The set $\mathcal{A}$ enumerates the possibilities, as stated. On the other hand, the set $\mathcal{B}$ enumerates the same set of choices, but via a different mechanism: select the $r$ carry-on papers, then from the rest of the $m$ papers on your desk, select papers to pack in your checked luggage so that you bring $n$ in total.

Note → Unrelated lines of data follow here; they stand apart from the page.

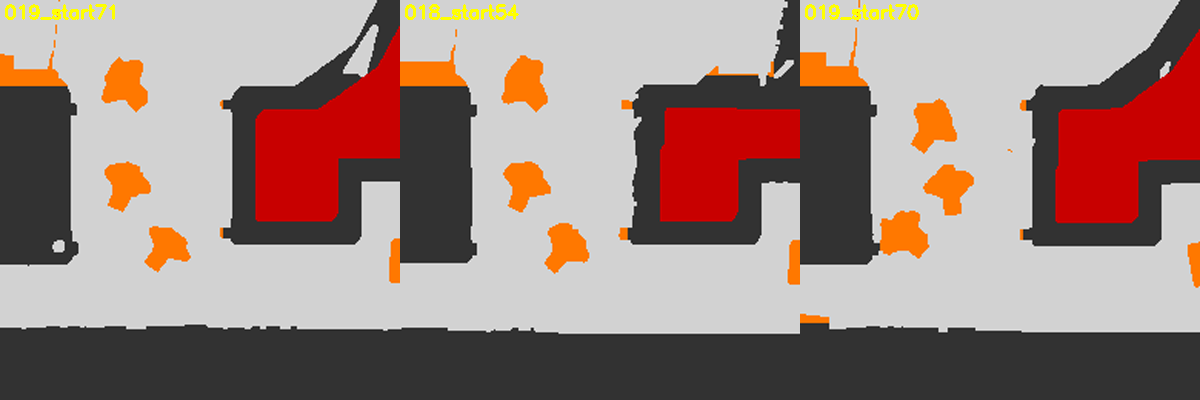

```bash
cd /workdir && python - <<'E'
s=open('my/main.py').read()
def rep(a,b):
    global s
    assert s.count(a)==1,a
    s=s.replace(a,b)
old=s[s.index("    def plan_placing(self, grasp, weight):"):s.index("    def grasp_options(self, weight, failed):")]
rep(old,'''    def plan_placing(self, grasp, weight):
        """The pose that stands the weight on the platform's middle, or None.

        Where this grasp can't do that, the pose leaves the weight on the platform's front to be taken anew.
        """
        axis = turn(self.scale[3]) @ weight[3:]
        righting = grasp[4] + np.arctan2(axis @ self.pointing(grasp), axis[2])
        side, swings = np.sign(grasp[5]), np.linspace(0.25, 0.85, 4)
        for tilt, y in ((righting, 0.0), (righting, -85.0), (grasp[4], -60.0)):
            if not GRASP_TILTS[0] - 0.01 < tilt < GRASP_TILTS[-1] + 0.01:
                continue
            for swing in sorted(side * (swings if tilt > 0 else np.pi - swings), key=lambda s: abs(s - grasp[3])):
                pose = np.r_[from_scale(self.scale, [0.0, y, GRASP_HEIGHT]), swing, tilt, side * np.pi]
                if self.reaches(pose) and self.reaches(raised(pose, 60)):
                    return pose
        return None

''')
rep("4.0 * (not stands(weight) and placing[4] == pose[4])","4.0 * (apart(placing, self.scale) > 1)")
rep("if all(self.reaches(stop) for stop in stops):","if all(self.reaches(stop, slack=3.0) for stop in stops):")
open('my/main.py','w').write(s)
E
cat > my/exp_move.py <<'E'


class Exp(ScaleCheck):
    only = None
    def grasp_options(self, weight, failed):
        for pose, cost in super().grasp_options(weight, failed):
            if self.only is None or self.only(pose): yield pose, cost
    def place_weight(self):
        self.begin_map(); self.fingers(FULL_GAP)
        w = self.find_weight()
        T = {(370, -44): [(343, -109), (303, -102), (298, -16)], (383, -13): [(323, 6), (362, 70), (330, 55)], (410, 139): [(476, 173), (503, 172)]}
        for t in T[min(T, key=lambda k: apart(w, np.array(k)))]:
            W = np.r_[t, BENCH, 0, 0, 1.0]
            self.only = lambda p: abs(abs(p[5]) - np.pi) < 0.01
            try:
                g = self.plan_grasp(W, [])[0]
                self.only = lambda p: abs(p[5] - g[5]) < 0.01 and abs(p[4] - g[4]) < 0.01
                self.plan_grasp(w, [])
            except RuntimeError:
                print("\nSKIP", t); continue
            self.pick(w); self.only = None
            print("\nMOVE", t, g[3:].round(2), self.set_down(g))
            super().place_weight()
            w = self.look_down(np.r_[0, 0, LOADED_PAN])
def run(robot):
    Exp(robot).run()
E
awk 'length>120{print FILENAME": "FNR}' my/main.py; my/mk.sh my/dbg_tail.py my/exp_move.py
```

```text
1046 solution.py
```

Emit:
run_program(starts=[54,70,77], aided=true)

This of course requires you to select $n-r$ papers from the remaining $m-r$ papers on your desk.

Answer 2

Solution:

For the left part, we have

$$ \left( \begin{array}{c} m\\ n\\ \end{array} \right) \cdot \left( \begin{array}{c} n\\ r\\ \end{array} \right) =\frac{m!}{n!\left( m-n \right) !}\cdot \frac{n!}{r!\left( n-r \right) !}=\frac{m!}{\left( m-n \right) !\left( n-r \right) !r!}, $$

and for the right part, we have

$$ \left( \begin{array}{c} m\\ r\\ \end{array} \right) \cdot \left( \begin{array}{c} m-r\\ n-r\\ \end{array} \right) =\frac{m!}{r!\left( m-r \right) !}\cdot \frac{\left( m-r \right) !}{\left( n-r \right) !\left( m-n \right) !}=\frac{m!}{\left( m-n \right) !\left( n-r \right) !r!}. $$

Therefore, we have

$$ \left( \begin{array}{c} m\\ n\\ \end{array} \right) \cdot \left( \begin{array}{c} n\\ r\\ \end{array} \right) =\left( \begin{array}{c} m\\ r\\ \end{array} \right) \cdot \left( \begin{array}{c} m-r\\ n-r\\ \end{array} \right). $$